Illustration: Longitudinal section of a tooth showing an enamel-dentine & pulp fracture.

Clinical image: Enamel dentine fracture of the UL1 with pulpal involvement.

Radiograph: The UL1 showing a normal appearance of the periodontal ligament.
Radiographic findings
The radiograph will show:
Enamel and dentine loss
Breach of the pulp chamber
Normal root and periodontal ligament.
Multiple projection radiographs are advised to eliminate the possibility of root fractures or a luxation injury.
If tooth fragments cannot be accounted for and a lip laceration is present, a soft tissue radiograph is also indicated (see the section on enamel fractures for technique details).
Management
With exposed or near exposed pulps in adults and children, a Cvek pulpotomy should be performed, in the first instance aiming to remove the inflamed superficial pulp. This is particularly important in immature, developing teeth to try to preserve pulp vitality and facilitate root development.
Management of primary teeth
If possible pulp vitality should be preserved with a Cvek pulpotomy
If a Cvek pulpotomy is not possible pulpectomy or extraction may be indicated.
Note: Ideally this should be carried out using rubber dam isolation.

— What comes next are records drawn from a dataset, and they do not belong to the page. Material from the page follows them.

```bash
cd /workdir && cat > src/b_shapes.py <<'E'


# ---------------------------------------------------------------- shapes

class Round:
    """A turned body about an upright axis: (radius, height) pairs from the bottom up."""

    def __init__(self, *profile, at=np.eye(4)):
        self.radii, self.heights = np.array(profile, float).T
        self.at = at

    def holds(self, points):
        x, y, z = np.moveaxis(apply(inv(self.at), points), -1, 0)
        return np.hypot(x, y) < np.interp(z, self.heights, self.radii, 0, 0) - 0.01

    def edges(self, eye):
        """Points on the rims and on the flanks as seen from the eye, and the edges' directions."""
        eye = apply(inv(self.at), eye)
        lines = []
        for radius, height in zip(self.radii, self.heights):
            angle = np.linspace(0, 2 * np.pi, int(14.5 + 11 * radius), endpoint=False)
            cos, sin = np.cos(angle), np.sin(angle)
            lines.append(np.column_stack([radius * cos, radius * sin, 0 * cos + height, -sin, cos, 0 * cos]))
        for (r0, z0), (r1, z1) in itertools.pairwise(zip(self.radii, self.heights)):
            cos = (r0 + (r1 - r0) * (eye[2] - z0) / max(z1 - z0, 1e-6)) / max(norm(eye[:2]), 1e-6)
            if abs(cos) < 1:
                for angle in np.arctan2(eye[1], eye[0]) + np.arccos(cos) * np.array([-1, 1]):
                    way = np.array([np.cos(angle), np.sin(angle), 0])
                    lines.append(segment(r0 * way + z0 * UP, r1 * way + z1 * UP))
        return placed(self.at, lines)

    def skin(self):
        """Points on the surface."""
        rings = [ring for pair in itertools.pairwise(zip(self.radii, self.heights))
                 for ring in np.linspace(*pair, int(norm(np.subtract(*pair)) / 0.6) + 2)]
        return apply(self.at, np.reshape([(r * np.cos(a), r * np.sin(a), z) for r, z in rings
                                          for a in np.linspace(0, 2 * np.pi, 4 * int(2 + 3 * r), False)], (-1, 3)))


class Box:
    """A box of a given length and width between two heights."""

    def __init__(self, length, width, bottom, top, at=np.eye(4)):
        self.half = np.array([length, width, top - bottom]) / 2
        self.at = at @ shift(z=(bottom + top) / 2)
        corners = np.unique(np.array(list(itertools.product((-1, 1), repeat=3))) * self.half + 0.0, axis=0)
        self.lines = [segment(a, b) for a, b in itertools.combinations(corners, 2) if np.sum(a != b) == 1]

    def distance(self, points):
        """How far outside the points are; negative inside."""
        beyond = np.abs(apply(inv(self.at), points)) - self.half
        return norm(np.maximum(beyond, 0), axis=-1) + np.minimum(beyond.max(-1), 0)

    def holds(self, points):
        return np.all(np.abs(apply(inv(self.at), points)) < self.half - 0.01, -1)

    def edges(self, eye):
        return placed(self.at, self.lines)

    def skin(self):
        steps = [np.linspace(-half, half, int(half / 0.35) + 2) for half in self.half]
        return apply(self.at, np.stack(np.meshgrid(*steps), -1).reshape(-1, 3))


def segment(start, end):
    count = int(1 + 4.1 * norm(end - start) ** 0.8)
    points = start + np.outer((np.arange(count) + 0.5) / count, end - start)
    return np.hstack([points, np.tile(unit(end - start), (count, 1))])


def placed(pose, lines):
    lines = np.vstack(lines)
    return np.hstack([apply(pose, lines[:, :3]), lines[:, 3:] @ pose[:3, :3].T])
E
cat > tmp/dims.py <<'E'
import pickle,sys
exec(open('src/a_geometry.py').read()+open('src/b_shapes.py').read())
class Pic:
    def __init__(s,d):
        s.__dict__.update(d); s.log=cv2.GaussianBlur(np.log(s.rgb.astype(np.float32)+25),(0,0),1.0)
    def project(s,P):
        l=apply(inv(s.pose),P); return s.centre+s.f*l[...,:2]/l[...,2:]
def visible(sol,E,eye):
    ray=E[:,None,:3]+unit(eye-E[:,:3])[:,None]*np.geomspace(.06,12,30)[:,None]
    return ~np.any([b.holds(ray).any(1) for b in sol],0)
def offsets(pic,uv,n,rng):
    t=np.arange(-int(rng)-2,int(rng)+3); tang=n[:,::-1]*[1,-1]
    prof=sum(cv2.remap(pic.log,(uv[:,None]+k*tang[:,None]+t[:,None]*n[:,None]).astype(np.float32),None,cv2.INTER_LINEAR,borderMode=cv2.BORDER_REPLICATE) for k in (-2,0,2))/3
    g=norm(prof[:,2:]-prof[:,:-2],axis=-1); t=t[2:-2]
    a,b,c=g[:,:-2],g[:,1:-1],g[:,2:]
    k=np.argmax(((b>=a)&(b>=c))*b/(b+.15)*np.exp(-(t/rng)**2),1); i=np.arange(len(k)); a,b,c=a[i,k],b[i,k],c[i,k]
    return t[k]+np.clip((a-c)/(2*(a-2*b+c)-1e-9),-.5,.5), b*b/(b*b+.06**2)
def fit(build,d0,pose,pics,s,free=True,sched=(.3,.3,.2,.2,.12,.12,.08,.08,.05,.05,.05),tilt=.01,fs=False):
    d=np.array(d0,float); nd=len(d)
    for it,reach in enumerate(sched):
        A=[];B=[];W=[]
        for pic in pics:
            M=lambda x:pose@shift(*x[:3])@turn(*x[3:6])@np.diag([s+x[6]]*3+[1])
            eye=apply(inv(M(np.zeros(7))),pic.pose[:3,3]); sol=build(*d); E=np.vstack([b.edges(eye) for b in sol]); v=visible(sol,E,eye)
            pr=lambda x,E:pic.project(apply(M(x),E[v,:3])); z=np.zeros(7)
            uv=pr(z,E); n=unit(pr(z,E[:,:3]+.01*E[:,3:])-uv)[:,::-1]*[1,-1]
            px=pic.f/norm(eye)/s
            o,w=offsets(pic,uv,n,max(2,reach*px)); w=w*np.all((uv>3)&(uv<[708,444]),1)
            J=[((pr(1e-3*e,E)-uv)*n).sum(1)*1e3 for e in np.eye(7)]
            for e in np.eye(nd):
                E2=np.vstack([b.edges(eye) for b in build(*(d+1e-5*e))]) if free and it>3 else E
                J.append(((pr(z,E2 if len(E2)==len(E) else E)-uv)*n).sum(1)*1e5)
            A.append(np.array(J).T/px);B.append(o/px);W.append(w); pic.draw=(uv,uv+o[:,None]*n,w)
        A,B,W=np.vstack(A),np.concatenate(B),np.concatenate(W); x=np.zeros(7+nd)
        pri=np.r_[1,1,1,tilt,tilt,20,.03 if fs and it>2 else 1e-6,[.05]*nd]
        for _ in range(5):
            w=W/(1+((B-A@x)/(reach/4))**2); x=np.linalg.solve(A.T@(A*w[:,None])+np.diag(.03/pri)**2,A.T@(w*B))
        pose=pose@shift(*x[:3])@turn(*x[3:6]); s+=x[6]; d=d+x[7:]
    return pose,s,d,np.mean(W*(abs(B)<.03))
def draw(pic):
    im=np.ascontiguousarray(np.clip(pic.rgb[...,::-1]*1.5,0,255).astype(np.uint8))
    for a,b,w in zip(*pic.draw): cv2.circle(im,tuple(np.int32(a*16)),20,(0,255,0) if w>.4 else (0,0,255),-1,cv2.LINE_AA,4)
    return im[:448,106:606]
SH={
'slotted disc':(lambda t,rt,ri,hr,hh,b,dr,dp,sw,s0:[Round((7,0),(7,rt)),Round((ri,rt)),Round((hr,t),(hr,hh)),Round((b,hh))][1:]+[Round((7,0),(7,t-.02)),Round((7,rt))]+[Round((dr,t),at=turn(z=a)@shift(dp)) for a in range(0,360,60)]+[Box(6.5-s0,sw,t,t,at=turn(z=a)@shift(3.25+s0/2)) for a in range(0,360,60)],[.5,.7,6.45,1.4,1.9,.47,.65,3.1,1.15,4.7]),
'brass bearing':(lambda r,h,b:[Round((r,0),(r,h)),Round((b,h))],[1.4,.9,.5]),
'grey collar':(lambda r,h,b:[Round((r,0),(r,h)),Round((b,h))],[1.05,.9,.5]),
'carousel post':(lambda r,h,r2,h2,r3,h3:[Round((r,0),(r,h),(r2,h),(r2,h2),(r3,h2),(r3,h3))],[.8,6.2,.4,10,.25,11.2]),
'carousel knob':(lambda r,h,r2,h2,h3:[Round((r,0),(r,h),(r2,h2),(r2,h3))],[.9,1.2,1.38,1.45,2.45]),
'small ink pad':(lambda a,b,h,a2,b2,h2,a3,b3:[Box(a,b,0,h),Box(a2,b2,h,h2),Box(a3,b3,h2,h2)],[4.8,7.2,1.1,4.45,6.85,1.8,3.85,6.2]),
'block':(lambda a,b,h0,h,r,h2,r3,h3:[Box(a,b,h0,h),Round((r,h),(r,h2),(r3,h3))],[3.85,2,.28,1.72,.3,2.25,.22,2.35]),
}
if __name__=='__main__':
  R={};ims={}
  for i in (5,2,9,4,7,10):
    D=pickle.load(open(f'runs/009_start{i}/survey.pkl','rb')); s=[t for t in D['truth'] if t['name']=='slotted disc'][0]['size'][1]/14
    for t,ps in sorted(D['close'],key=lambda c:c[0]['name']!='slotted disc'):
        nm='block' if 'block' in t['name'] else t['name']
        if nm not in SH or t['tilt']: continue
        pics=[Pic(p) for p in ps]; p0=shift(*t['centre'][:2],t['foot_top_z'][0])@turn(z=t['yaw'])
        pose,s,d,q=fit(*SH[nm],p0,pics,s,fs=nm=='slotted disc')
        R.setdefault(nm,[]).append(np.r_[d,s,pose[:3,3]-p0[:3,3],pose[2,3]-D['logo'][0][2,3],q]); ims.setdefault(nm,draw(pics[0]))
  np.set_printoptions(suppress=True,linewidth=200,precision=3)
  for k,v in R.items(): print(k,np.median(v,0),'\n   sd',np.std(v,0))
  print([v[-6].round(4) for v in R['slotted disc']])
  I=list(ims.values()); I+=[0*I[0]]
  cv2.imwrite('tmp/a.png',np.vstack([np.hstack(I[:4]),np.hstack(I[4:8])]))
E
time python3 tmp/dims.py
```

Click on each image above to see the steps for a Cvek pulpotomy

In teeth with closed apices: if the pulp is removed down to the cervical level, then pulp extirpation should be carried out.In teeth with open apices a Cvek pulpotomy should be carried out to the cervical level with the aim of getting continued root formation.
– Ms Serpil Djemal
Radiographic review: at one year

Look for changes in the periodontal ligament space.

Radiograph: UL1 at one-year review.
Monitoring: Clinical and radiographic review and sensibility testing at 3, 6 and 12 months and then yearly review.